Le système éducatif en Afrique, tel qu’il est structuré aujourd’hui, ne souffre pas d’un simple manque de moyens ; il souffre d’une vacuité stratégique et d’une déconnexion historique profonde. Conçu initialement pour former des auxiliaires à l’administration coloniale, il continue, par inertie ou par calcul, de produire des individus fonctionnels au sein du système néolibéral, mais totalement désarmés face aux réalités de la guerre hybride que subit le continent.
I- LE SILENCE COUPABLE SUR LES OUTILS DE DOMINATION
L’échec majeur de ce système réside dans son incapacité à enseigner l’ingénierie de l’oppression. Tant que les programmes scolaires n’intégreront pas l’étude clinique des mécanismes de contrôle, l’Afrique restera vulnérable.
– Le Code Noir : Ignorer ses racines et sa structure, c’est ne pas comprendre la genèse de la déshumanisation juridique et économique de l’homme noir, dont les séquelles structurent encore les relations internationales actuelles.
– Le Protocole de Toronto et la Charte de l’Impérialisme : Qu’ils soient abordés comme des documents historiques ou des schémas d’analyse de la domination, leur absence des manuels empêche la jeunesse de décrypter les stratégies de déstabilisation, de spoliation des ressources et de maintien sous tutelle.
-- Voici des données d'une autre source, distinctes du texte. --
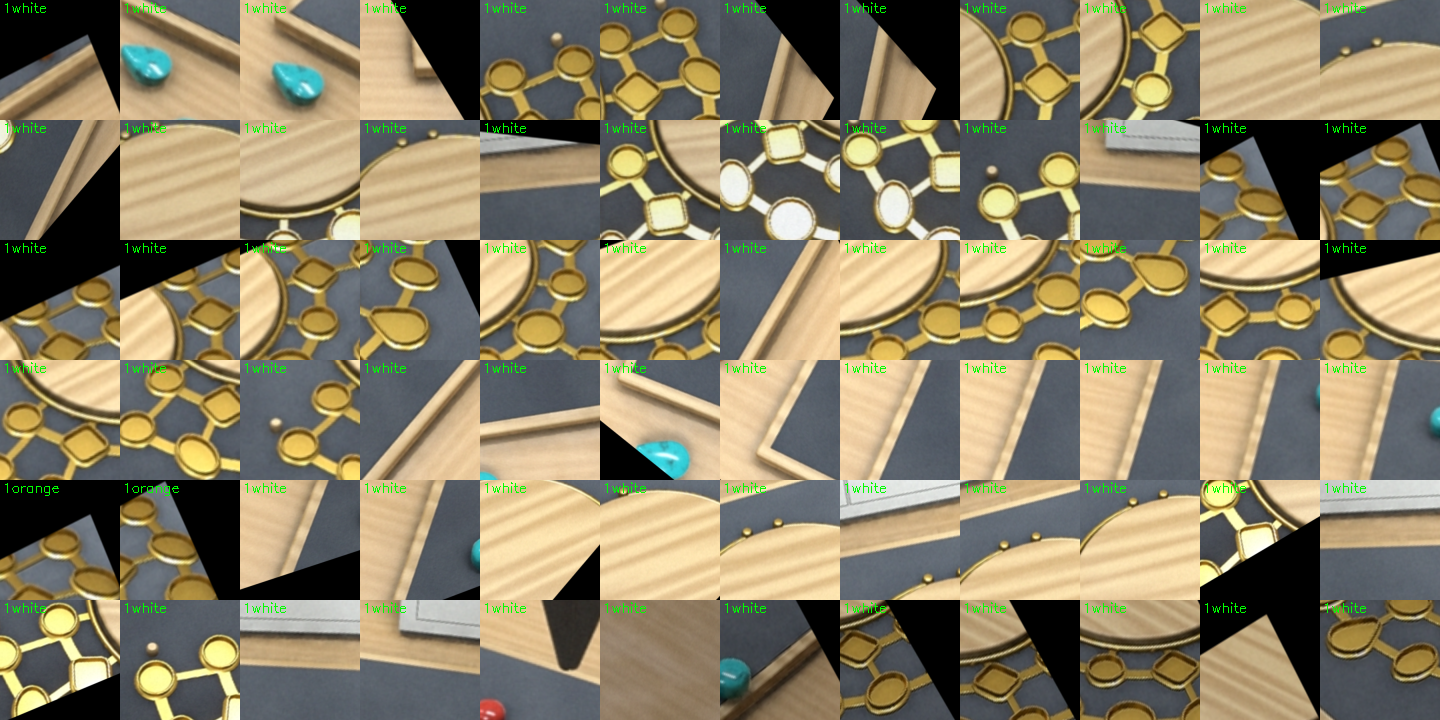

Ne pas enseigner ces « logiciels » de domination revient à envoyer des soldats sur un champ de bataille sans leur apprendre à identifier les armes de l’adversaire.
II- LE FORMATAGE DU MINDSET : DE LA CONSOMMATION À LA CONSTRUCTION
Le système actuel valorise la mémorisation et la validation extérieure (diplômes certifiés par l’Occident) au détriment de l’esprit critique et du nationalisme méthodologique.
1- Le danger de la reproduction : Sans une déconstruction systématique des récits impérialistes, nous formons une « élite » qui, bien que de peau noire, pense avec le logiciel du colonisateur (l’endocolonat). Ces descendants intellectuels, une fois au pouvoir, ne font que pérenniser les cycles de dépendance parce qu’ils n’ont jamais appris à concevoir un modèle endogène.
2- La Révolution du Mental : Forger un mindset de souveraineté signifie enseigner que l’Afrique n’est pas un continent à « aider », mais une puissance à organiser. Cela passe par une réappropriation de l’histoire, non pas pour se complaire dans la victimisation, mais pour transformer le traumatisme en une armure géostratégique.
CONCLUSION
Si l’école africaine ne devient pas le laboratoire où l’on dissèque les stratégies de l’ennemi pour mieux s’en prémunir, elle restera la fabrique des futurs cadres de notre propre exploitation. Pour que « plus jamais » ne soit pas un vain slogan, le code de la liberté doit s’écrire sur les cendres du code de l’esclavage et de l’impérialisme. La survie du continent dépend de cette rupture éducative.